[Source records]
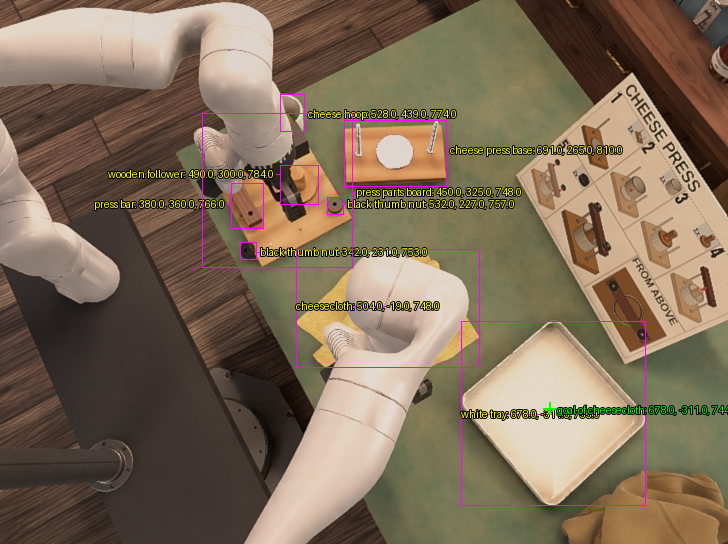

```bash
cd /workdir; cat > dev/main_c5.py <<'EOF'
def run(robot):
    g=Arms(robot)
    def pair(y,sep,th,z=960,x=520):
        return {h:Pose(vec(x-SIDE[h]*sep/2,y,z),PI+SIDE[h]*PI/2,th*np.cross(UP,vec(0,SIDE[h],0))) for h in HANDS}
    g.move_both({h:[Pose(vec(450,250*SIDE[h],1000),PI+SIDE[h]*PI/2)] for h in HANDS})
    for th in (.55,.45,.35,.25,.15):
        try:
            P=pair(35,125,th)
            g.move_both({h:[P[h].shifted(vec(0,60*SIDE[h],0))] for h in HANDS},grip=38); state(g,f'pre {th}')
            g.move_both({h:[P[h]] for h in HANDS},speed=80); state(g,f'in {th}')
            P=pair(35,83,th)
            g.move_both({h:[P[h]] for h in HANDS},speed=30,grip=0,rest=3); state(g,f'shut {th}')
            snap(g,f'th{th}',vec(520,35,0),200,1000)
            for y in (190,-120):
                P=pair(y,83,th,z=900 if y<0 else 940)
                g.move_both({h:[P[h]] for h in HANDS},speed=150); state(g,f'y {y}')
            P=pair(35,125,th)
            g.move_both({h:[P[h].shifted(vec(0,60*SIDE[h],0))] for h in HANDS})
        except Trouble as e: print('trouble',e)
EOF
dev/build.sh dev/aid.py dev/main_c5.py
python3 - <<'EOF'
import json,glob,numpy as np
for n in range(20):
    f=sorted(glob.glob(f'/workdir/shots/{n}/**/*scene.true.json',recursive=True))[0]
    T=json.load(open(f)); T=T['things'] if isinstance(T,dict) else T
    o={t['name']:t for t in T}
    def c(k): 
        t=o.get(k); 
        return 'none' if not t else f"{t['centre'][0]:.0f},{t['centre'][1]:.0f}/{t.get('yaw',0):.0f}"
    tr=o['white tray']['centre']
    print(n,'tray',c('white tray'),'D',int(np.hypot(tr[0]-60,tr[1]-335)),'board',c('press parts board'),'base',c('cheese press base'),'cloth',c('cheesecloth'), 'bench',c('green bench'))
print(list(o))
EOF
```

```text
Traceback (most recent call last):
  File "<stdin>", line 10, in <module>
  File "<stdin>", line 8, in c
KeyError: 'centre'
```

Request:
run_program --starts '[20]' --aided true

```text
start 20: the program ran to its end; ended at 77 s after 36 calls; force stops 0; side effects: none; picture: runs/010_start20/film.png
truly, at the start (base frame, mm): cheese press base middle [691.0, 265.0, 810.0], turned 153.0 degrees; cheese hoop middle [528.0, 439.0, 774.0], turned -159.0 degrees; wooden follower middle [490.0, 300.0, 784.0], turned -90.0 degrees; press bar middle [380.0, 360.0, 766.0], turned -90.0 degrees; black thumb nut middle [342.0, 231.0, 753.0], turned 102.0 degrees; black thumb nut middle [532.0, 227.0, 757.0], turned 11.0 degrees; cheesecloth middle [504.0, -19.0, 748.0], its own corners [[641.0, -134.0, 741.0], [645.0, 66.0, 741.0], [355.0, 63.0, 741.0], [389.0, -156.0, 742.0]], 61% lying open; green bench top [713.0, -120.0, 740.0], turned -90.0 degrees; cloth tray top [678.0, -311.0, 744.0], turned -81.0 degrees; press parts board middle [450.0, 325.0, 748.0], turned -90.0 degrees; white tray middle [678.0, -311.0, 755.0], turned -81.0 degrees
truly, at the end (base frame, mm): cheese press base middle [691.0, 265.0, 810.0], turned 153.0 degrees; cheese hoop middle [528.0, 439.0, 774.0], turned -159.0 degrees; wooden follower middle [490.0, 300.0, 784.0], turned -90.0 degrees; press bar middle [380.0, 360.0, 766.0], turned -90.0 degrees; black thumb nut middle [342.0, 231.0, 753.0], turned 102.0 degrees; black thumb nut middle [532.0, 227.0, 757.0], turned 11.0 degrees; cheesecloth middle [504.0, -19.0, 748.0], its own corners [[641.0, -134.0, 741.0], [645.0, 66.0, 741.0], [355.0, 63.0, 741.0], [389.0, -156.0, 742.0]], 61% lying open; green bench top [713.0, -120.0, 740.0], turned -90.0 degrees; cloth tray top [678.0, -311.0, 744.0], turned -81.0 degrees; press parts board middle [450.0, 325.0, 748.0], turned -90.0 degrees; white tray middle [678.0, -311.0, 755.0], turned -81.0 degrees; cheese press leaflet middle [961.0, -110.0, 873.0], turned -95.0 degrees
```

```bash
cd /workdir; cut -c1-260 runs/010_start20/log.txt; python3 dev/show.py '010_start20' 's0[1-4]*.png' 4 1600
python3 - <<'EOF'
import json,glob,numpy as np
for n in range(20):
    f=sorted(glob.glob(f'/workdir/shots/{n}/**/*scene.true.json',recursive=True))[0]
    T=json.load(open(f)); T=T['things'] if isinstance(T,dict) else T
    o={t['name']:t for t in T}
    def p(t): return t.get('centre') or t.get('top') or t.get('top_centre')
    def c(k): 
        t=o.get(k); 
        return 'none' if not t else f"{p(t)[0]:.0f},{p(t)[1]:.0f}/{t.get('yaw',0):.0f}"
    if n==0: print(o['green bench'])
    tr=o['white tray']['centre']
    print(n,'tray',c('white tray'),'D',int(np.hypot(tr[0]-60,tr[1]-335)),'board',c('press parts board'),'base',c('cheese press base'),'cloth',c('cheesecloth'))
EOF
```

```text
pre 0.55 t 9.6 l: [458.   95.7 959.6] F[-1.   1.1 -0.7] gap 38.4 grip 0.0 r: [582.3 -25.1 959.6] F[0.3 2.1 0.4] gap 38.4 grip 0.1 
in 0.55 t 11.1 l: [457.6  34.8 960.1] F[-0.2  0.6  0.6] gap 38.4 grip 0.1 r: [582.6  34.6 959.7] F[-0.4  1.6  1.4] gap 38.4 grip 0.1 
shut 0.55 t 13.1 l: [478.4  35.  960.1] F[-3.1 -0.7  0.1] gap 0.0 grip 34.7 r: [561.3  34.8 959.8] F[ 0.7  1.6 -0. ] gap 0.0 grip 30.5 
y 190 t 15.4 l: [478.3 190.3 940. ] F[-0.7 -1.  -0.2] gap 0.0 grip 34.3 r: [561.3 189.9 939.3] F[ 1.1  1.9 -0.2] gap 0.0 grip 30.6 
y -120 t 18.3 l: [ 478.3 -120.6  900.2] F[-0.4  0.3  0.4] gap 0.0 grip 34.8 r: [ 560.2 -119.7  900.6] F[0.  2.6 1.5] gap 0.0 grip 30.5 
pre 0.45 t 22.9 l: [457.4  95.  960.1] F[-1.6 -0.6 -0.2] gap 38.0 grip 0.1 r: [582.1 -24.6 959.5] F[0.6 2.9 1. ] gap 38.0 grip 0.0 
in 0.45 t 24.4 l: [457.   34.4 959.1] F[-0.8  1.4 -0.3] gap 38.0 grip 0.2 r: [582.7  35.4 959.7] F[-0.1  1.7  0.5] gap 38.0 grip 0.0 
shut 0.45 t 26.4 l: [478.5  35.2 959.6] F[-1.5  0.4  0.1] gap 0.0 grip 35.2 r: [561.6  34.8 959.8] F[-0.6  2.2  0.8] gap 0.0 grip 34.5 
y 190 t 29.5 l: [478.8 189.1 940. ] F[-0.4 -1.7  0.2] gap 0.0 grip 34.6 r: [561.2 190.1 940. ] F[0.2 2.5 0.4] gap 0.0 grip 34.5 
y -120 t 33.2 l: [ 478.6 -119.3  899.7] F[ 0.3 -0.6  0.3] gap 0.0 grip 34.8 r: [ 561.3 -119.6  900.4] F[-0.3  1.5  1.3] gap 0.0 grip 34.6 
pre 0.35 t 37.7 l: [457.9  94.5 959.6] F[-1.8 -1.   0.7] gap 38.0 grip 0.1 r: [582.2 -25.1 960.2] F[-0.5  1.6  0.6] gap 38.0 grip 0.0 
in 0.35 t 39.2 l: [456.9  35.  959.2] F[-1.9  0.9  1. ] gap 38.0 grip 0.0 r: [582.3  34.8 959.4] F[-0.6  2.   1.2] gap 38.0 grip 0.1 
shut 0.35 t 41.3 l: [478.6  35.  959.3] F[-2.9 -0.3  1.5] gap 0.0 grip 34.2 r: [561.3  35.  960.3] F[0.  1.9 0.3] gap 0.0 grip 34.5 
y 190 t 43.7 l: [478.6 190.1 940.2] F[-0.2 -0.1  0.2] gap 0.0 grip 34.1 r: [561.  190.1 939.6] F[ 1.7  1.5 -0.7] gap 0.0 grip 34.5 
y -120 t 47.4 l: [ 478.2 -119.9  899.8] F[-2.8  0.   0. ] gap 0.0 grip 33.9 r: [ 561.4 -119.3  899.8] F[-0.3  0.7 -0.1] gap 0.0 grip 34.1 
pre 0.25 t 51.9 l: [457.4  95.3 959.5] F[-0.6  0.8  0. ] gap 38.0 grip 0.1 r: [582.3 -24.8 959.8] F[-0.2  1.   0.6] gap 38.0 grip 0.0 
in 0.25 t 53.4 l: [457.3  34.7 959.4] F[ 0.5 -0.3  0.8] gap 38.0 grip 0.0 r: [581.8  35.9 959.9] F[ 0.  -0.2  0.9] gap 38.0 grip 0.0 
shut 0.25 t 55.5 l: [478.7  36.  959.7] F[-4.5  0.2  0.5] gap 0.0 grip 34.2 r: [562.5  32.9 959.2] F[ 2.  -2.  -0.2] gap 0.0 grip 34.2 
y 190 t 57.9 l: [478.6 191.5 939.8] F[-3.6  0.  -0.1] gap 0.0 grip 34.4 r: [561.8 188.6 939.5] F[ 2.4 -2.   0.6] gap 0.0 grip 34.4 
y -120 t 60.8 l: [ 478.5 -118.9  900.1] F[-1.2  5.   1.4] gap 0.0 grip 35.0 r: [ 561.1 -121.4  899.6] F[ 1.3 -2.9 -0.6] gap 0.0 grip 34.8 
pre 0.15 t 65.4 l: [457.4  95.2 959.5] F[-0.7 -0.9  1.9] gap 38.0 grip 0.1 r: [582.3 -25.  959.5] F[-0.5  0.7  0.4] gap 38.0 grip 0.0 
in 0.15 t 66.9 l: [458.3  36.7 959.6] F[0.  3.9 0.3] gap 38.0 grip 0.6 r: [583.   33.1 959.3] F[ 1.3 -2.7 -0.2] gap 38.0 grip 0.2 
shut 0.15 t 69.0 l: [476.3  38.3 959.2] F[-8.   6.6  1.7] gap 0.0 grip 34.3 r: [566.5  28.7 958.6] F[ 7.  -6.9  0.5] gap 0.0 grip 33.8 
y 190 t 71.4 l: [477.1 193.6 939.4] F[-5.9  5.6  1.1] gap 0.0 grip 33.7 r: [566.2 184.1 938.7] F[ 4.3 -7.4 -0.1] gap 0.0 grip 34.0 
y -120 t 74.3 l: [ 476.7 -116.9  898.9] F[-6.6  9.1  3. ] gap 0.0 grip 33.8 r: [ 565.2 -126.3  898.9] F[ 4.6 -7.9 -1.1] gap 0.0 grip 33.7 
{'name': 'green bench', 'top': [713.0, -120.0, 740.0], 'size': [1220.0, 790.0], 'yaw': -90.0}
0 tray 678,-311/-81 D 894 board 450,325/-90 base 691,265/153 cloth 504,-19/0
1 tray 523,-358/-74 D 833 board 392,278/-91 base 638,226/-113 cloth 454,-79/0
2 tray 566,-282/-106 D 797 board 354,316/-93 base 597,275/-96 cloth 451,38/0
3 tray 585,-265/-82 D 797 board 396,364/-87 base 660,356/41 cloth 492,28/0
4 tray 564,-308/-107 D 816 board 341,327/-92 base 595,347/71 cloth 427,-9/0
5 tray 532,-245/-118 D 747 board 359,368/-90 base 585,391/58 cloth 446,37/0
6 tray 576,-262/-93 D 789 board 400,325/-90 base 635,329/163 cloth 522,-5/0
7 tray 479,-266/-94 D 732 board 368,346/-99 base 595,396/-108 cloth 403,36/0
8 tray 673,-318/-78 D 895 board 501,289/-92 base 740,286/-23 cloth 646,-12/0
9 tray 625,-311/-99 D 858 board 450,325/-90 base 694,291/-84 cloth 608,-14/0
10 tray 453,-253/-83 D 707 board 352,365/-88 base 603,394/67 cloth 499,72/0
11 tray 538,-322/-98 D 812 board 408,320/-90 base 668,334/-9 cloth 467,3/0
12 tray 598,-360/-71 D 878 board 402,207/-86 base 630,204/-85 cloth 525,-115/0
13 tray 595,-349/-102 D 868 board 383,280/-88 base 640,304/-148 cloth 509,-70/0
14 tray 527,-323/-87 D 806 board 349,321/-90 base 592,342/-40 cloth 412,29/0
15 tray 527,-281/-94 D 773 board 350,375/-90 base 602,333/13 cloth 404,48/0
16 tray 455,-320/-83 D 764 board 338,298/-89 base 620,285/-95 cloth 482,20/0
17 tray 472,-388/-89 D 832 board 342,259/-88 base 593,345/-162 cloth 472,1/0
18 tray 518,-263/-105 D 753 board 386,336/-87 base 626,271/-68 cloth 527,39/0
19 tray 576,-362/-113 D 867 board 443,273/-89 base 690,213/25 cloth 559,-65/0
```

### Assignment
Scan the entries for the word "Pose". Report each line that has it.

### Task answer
        return {h:Pose(vec(x-SIDE[h]*sep/2,y,z),PI+SIDE[h]*PI/2,th*np.cross(UP,vec(0,SIDE[h],0))) for h in HANDS}
    g.move_both({h:[Pose(vec(450,250*SIDE[h],1000),PI+SIDE[h]*PI/2)] for h in HANDS})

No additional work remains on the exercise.